Analyses were done on the association of POPs on the outcome variable TTP, both as continuous (measured in months) and binary (infertile for those with TTP > 12 months). Chemicals were analyzed both as continuous (log10 transformed) and quartiles. Discrete-time Cox regression models were used to estimate hazard ratios of fecundability (FR). The proportional hazards assumption was met based on the statistical tests on the scale Schoenfeld residuals. The FR represents the per-cycle probability of conception in subgroups with higher concentration POP exposure relative to a reference group with lower concentration POP exposure [30]. We censored the data when TTP exceeded 12 months. Sensitivity analyses were done with censored data at 10 and 14 months. An FR > 1 denotes higher fecundability, which means shorter TTP and FR < 1 denotes lower fecundability, which means longer TTP. Moreover, logistic regression was used to estimate odds ratio (OR) for infertility. An OR > 1 denotes higher odds for infertility and OR < 1 denotes lower odds for infertility. OR represents the odds that an outcome happens given a particular exposure compared to the odds of an outcome happening without that exposure [31]. To test the linear trend of the FR and OR, P-trend was calculated using the quartiles in a continuous form.
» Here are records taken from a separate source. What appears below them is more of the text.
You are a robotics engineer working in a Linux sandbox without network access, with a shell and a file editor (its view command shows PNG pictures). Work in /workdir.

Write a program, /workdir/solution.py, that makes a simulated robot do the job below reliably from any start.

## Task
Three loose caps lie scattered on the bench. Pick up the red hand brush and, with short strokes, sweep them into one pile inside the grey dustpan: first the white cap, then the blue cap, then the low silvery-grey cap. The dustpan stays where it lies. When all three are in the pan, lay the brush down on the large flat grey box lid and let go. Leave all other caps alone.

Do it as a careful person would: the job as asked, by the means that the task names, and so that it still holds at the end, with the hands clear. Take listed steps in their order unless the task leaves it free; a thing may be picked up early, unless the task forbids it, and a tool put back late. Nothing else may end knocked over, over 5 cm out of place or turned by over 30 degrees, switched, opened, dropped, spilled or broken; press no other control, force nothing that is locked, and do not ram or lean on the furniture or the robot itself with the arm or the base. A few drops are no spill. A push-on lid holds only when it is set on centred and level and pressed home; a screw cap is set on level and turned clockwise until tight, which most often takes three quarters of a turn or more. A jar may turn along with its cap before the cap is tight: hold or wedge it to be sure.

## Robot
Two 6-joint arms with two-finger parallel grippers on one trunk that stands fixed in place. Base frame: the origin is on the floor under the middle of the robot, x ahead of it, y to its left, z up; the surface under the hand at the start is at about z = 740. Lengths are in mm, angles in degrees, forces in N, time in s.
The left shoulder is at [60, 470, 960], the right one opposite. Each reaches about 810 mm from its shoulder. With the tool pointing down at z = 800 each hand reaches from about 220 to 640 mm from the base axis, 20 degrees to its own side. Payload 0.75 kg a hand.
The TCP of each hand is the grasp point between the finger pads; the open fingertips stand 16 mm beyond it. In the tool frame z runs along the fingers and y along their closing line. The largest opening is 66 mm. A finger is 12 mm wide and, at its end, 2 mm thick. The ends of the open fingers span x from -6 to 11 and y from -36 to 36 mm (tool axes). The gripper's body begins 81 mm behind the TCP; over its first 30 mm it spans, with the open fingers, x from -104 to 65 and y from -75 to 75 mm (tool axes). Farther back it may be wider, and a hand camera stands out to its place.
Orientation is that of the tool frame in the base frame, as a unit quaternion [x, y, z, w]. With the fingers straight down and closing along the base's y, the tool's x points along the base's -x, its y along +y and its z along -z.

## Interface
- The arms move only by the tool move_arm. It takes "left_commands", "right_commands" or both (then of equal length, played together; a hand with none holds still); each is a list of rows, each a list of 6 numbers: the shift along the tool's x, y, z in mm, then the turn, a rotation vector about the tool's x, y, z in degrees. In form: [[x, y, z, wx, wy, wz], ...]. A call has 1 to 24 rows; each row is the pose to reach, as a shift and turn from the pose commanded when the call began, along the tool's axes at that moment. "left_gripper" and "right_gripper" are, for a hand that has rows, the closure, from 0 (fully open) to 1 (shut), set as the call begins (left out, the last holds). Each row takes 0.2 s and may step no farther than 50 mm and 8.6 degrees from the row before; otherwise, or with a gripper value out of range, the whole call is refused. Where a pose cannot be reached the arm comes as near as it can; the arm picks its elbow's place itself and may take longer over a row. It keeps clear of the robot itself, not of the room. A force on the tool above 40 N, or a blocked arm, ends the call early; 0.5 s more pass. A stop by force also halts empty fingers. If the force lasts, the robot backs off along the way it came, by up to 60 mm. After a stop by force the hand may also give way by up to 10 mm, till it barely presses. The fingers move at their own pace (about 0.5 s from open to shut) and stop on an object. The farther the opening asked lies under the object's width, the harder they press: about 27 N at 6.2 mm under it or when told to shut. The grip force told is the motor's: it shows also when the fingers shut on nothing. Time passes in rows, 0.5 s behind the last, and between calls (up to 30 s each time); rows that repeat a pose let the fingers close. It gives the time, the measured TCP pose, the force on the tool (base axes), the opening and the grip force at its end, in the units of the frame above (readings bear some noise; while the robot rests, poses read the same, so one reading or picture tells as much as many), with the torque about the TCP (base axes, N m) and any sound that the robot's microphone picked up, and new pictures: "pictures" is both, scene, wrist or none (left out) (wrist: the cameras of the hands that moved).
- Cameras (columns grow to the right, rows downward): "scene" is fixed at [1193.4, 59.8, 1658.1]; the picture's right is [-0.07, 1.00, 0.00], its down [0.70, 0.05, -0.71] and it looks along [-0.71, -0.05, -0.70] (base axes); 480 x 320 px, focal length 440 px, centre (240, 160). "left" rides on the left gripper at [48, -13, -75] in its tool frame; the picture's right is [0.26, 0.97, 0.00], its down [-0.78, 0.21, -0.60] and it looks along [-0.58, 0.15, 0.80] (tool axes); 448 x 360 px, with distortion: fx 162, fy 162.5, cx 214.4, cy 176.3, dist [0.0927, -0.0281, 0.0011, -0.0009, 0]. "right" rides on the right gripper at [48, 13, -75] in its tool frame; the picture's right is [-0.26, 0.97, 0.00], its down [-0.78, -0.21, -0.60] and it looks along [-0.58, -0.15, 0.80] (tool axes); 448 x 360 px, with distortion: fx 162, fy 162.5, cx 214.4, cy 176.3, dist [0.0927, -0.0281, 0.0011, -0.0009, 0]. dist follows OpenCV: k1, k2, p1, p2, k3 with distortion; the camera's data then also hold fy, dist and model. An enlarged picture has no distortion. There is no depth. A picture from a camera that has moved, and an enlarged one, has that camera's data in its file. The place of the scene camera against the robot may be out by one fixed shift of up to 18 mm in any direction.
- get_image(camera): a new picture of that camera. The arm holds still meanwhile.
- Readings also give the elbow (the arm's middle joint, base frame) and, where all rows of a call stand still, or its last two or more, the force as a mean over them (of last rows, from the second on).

Aside from analyzing the individual compounds, a mixture approach was also performed. Due to the high correlation among chemicals, survival analysis was not used to explore mixture effects. Instead, weighted quantile sum (WQS) regression, a strategy for estimating empirical weights for a weighted sum of quantiled concentrations most associated with the health outcome (TTP and binary infertility), was performed [32]. Chemicals of concern were identified with a threshold of 7.6% (100/number of chemicals). Bootstrapping was set to 100. The dataset was split into a 35% training set and a 65% holdout validation set.
Because interaction tests between chemicals and covariates showed significant results for age and use of COCs, we stratified the sample based on these two factors, namely age (with the cohort mean 29 years old as cut off) and use of COC (yes, no) as the most recent pre-pregnancy contraception method. Quartiles were specific for each age group to ensure equal n in each quartile. All models were adjusted for well-established risk factors such as parity, education, regularity of menses (regular, irregular), maternal body mass index (BMI), and smoking status based on serum cotinine concentrations as described above. We also tested other covariates such as education (lower secondary, upper secondary/vocational studies, university/college), physical activity (< 1 h/week, 1 h/week, 1–2 h/week, ≥3 h/week), and alcohol intake (never, seldom, once every other week, at least once a week). The only paternal covariate that was tested was BMI. However, none of these other covariates modified the FR and OR by 10% or more. Hence, they were not added to the model.
These analyses were performed using IBM SPSS Statistics, version 22.0 (IBM Corp., Armonk, NY, USA) and the R programming language [33] through RStudio [34] with the packages gWQS [35], ggplot2 [36], ggpubr [37], and reshape2 [38].